SCOTUS 2022-23 Term Ag Law Recap

The United States Supreme Court has finished releasing opinions for its 2022-2023 term.  There were a number of opinions related to agricultural law issues that are worth highlighting.

Image by Mark Thomas from Pixabay

Sackett v. EPA [Opinion]

We have extensively covered this case dealing with the proper definition of “waters of the United States” under the Clean Water Act.  [Blog post / Podcast episode]  The Justices issued an interesting opinion in which they unanimously held the “significant nexus test” is not the proper test to determine whether a wetland constitutes a WOTUS and that the Sackett’s property did not constitute a WOTUS.  The Justices disagreed on the proper test to use when determining whether a wetland  falls under the definition of WOTUS.  A five-justice majority held  jurisdiction extends only to wetlands that are “as a practical matter indistinguishable from waters of the United States,” which requires the party asserting jurisdiction over adjacent wetlands to show first  the adjacent body of water is a relatively permanent body of water connected to a traditional interstate navigable water, and  the wetland as a continuous surface connection with that water, making it difficult to determine where the ‘water’ ends and the ‘wetland’ begins.   The remaining 4 justices would have applied a slightly broader test that would include the majority’s definition but would also include wetlands separated from a covered water only by a man-made dike or barrier, natural river berm, beach dune, or the like.

While this case answers these important questions, others remain.

One such question is how to properly define “tributaries.”  It appears that a majority of justices agree with Justice Scalia’s test from Rapanos that there are two categories of jurisdictional waters:  (1) relatively permanent bodies of water connected to traditional interstate navigable waters; and (2) wetlands with such a close physical connection to those waters that they were ‘as a practical matter indistinguishable’ from WOTUS.  There was, however, no discussion of the application of the “relatively permanent bodies of water connected to traditional interstate navigable waters” standard, or how that might apply to cases involving tributaries.  It will also remain to be seen how the EPA will revise its current WOTUS rule in light of this decision.  The EPA plans to release its revised rule by September 1. [Read announcement here.]
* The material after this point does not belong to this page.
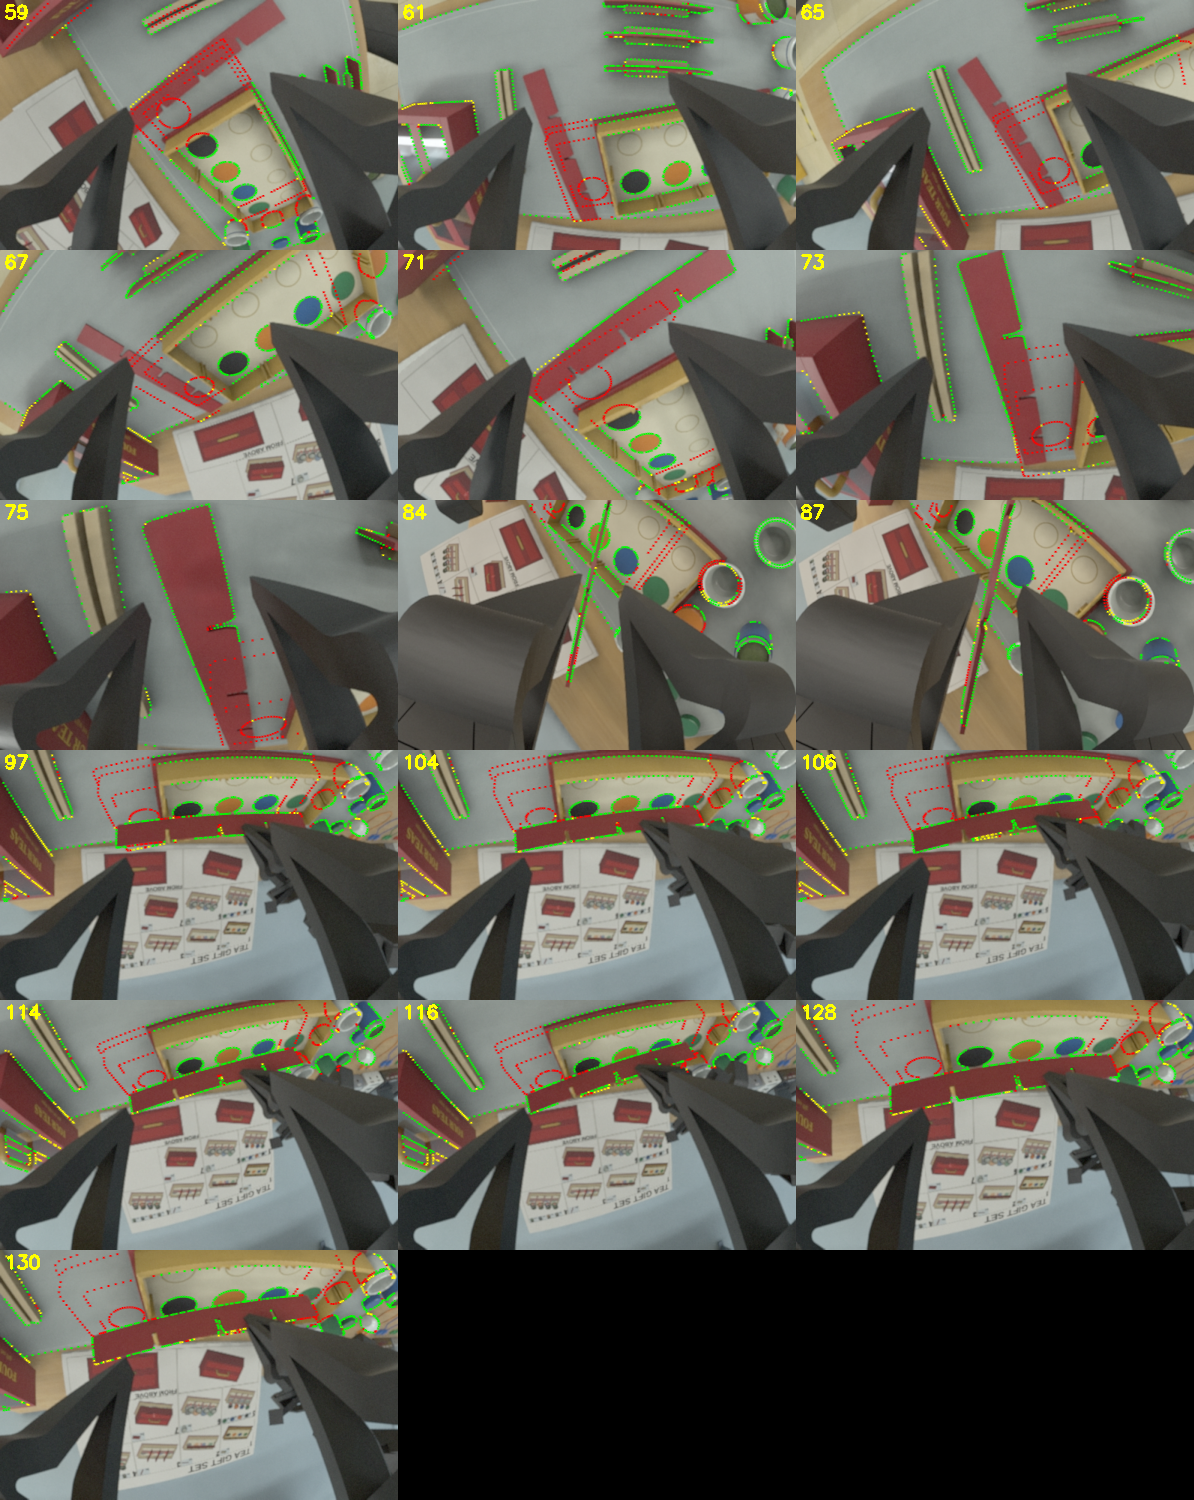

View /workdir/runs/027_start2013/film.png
National Pork Producers Council v. Ross [Opinion]

A number of fractured opinions resulted in a ruling that California’s Proposition 12 will be allowed to stand.  Again, we’ve written and discussed this opinion in great detail.  [Blog post / Podcast episode]. Untangling where each of the Justices landed proved complicated.  All Justices agreed that National Pork Producers (NPPC) failed to allege a facially discriminatory law.  All Justices rejected NPPC’s proposed “almost per se” rule related to extraterritorial effects.  A majority of Justices believe that NPPC failed to satisfy its burden of sufficiently alleging a substantial burden on interstate commerce.  Four of these Justices would have remanded the case back to apply the Pike balancing test, but Justice Barrett does not believe that such balancing is a proper role for courts.  Because of this, she does not vote to remand, but sides with the other four Justices that dismissal is proper.  A majority of Justices (Roberts, Alito, Kavanaugh, Jackson, Sotomayor, Kagan) believe courts can properly balance interests under Pike.  However, as noted above, Justices Sotomayor and Kagan believe NPPC failed to sufficiently plead a substantial burden and, therefore, they do not get to the balancing test.

Could another lawsuit adequately plead the facts the Court found missing in this case?  Will other states continue to pass their own versions of Proposition 12?  How will this impact the cost of pork products?  How will Proposition 12 compliance be evaluated and enforced?  These questions loom large after this decision.


Tyler v. Hennepin County [Opinion]

In this unanimous decision, the Court held that the County committed a taking of Ms. Tyler’s property when it sold her home for $40,000 to satisfy a $15,000 tax bill and kept the $25,000 difference for itself rather than returning it to Ms. Tyler.  This case was dismissed by both the trial court and the US Court of Appeals for the Eighth Circuit.  The US Supreme Court reversed in an opinion authored by Chief Justice Roberts. First, the Court found Ms. Tyler did have standing to bring this claim.  Second, the Court found that she did state a claim under the Takings clause and is entitled to just compensation. Justices Gorsuch and Jackson issued a concurring opinion stating that although the Court need not reach the Excessive Fines Clause claim, they note mistakes in the lower courts’ reasoning when dismissing this claim.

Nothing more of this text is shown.